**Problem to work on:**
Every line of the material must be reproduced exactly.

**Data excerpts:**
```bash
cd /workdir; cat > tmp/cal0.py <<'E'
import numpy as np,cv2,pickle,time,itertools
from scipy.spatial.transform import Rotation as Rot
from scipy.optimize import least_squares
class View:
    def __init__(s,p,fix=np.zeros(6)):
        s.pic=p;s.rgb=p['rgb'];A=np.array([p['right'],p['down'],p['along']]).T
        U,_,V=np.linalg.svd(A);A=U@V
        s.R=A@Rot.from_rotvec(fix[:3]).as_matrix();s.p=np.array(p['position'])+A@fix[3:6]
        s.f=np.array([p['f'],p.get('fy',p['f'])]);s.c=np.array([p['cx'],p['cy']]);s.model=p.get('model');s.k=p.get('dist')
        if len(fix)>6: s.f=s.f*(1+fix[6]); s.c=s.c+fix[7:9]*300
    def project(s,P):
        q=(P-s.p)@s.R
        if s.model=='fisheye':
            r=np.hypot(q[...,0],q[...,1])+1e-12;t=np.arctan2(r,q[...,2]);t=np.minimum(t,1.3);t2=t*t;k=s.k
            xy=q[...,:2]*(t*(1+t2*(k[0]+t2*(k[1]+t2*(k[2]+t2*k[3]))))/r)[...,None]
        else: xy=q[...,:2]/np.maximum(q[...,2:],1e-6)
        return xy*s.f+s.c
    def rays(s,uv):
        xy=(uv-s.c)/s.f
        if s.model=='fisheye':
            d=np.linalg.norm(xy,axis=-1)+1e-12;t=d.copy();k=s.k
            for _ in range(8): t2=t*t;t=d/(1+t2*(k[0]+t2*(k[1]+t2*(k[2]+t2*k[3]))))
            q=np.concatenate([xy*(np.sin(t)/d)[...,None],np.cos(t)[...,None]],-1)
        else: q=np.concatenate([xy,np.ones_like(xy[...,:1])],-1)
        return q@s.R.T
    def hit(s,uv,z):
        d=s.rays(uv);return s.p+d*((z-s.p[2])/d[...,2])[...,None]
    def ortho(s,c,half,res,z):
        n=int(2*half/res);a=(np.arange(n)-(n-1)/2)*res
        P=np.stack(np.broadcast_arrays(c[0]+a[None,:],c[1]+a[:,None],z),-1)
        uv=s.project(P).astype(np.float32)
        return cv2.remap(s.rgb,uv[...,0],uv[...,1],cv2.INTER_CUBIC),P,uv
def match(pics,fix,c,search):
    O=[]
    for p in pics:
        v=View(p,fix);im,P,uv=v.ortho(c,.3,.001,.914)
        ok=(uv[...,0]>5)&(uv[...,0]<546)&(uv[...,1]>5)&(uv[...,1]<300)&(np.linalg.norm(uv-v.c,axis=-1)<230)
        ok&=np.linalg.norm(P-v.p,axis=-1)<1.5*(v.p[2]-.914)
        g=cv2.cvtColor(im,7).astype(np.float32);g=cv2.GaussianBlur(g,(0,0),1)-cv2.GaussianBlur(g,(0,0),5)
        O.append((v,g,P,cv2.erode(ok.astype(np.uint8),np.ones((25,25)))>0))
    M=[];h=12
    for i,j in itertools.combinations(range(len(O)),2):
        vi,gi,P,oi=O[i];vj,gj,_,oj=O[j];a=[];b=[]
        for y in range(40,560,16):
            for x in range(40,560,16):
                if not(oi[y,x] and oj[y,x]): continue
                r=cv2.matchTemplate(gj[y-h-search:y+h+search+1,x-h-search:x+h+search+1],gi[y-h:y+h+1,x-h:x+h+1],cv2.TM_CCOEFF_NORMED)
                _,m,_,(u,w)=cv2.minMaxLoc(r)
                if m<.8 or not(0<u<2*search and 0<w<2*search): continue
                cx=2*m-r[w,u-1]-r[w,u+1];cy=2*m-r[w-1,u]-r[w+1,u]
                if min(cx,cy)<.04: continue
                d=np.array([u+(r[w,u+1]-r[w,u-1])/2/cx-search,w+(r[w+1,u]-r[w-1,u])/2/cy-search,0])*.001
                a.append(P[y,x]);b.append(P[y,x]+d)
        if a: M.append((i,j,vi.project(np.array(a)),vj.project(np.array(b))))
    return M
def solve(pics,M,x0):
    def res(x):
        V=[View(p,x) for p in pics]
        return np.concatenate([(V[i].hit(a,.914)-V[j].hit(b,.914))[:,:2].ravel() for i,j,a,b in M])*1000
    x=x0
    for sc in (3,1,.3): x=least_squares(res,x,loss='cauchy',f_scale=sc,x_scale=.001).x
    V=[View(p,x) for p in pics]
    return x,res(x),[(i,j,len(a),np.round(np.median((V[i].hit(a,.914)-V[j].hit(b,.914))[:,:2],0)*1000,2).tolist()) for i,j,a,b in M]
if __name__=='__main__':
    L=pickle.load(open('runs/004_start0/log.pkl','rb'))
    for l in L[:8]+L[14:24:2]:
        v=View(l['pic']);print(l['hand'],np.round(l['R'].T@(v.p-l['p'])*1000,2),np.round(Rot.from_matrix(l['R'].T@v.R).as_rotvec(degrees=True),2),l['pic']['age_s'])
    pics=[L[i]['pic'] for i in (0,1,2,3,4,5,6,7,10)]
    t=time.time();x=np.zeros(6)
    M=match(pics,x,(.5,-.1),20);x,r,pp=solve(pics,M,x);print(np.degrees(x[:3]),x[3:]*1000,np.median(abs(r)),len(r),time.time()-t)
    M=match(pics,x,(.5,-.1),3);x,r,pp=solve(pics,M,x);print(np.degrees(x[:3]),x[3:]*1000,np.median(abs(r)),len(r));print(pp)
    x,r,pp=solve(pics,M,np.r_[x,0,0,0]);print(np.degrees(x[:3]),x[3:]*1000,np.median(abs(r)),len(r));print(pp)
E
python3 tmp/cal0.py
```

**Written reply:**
```bash
cd /workdir; cat > tmp/cal0.py <<'E'
import numpy as np,cv2,pickle,time,itertools
from scipy.spatial.transform import Rotation as Rot
from scipy.optimize import least_squares
class View:
    def __init__(s,p,fix=np.zeros(6)):
        s.pic=p;s.rgb=p['rgb'];A=np.array([p['right'],p['down'],p['along']]).T
        U,_,V=np.linalg.svd(A);A=U@V
        s.R=A@Rot.from_rotvec(fix[:3]).as_matrix();s.p=np.array(p['position'])+A@fix[3:6]
        s.f=np.array([p['f'],p.get('fy',p['f'])]);s.c=np.array([p['cx'],p['cy']]);s.model=p.get('model');s.k=p.get('dist')
        if len(fix)>6: s.f=s.f*(1+fix[6]); s.c=s.c+fix[7:9]*300
    def project(s,P):
        q=(P-s.p)@s.R
        if s.model=='fisheye':
            r=np.hypot(q[...,0],q[...,1])+1e-12;t=np.arctan2(r,q[...,2]);t=np.minimum(t,1.3);t2=t*t;k=s.k
            xy=q[...,:2]*(t*(1+t2*(k[0]+t2*(k[1]+t2*(k[2]+t2*k[3]))))/r)[...,None]
        else: xy=q[...,:2]/np.maximum(q[...,2:],1e-6)
        return xy*s.f+s.c
    def rays(s,uv):
        xy=(uv-s.c)/s.f
        if s.model=='fisheye':
            d=np.linalg.norm(xy,axis=-1)+1e-12;t=d.copy();k=s.k
            for _ in range(8): t2=t*t;t=d/(1+t2*(k[0]+t2*(k[1]+t2*(k[2]+t2*k[3]))))
            q=np.concatenate([xy*(np.sin(t)/d)[...,None],np.cos(t)[...,None]],-1)
        else: q=np.concatenate([xy,np.ones_like(xy[...,:1])],-1)
        return q@s.R.T
    def hit(s,uv,z):
        d=s.rays(uv);return s.p+d*((z-s.p[2])/d[...,2])[...,None]
    def ortho(s,c,half,res,z):
        n=int(2*half/res);a=(np.arange(n)-(n-1)/2)*res
        P=np.stack(np.broadcast_arrays(c[0]+a[None,:],c[1]+a[:,None],z),-1)
        uv=s.project(P).astype(np.float32)
        return cv2.remap(s.rgb,uv[...,0],uv[...,1],cv2.INTER_CUBIC),P,uv
def match(pics,fix,c,search):
    O=[]
    for p in pics:
        v=View(p,fix);im,P,uv=v.ortho(c,.3,.001,.914)
        ok=(uv[...,0]>5)&(uv[...,0]<546)&(uv[...,1]>5)&(uv[...,1]<300)&(np.linalg.norm(uv-v.c,axis=-1)<230)
        ok&=np.linalg.norm(P-v.p,axis=-1)<1.5*(v.p[2]-.914)
        g=cv2.cvtColor(im,7).astype(np.float32);g=cv2.GaussianBlur(g,(0,0),1)-cv2.GaussianBlur(g,(0,0),5)
        O.append((v,g,P,cv2.erode(ok.astype(np.uint8),np.ones((25,25)))>0))
    M=[];h=12
    for i,j in itertools.combinations(range(len(O)),2):
        vi,gi,P,oi=O[i];vj,gj,_,oj=O[j];a=[];b=[]
        for y in range(40,560,16):
            for x in range(40,560,16):
                if not(oi[y,x] and oj[y,x]): continue
                r=cv2.matchTemplate(gj[y-h-search:y+h+search+1,x-h-search:x+h+search+1],gi[y-h:y+h+1,x-h:x+h+1],cv2.TM_CCOEFF_NORMED)
                _,m,_,(u,w)=cv2.minMaxLoc(r)
                if m<.8 or not(0<u<2*search and 0<w<2*search): continue
                cx=2*m-r[w,u-1]-r[w,u+1];cy=2*m-r[w-1,u]-r[w+1,u]
                if min(cx,cy)<.04: continue
                d=np.array([u+(r[w,u+1]-r[w,u-1])/2/cx-search,w+(r[w+1,u]-r[w-1,u])/2/cy-search,0])*.001
                a.append(P[y,x]);b.append(P[y,x]+d)
        if a: M.append((i,j,vi.project(np.array(a)),vj.project(np.array(b))))
    return M
def solve(pics,M,x0):
    def res(x):
        V=[View(p,x) for p in pics]
        return np.concatenate([(V[i].hit(a,.914)-V[j].hit(b,.914))[:,:2].ravel() for i,j,a,b in M])*1000
    x=x0
    for sc in (3,1,.3): x=least_squares(res,x,loss='cauchy',f_scale=sc,x_scale=.001).x
    V=[View(p,x) for p in pics]
    return x,res(x),[(i,j,len(a),np.round(np.median((V[i].hit(a,.914)-V[j].hit(b,.914))[:,:2],0)*1000,2).tolist()) for i,j,a,b in M]
if __name__=='__main__':
    L=pickle.load(open('runs/004_start0/log.pkl','rb'))
    for l in L[:8]+L[14:24:2]:
        v=View(l['pic']);print(l['hand'],np.round(l['R'].T@(v.p-l['p'])*1000,2),np.round(Rot.from_matrix(l['R'].T@v.R).as_rotvec(degrees=True),2),l['pic']['age_s'])
    pics=[L[i]['pic'] for i in (0,1,2,3,4,5,6,7,10)]
    t=time.time();x=np.zeros(6)
    M=match(pics,x,(.5,-.1),20);x,r,pp=solve(pics,M,x);print(np.degrees(x[:3]),x[3:]*1000,np.median(abs(r)),len(r),time.time()-t)
    M=match(pics,x,(.5,-.1),3);x,r,pp=solve(pics,M,x);print(np.degrees(x[:3]),x[3:]*1000,np.median(abs(r)),len(r));print(pp)
    x,r,pp=solve(pics,M,np.r_[x,0,0,0]);print(np.degrees(x[:3]),x[3:]*1000,np.median(abs(r)),len(r));print(pp)
E
python3 tmp/cal0.py
```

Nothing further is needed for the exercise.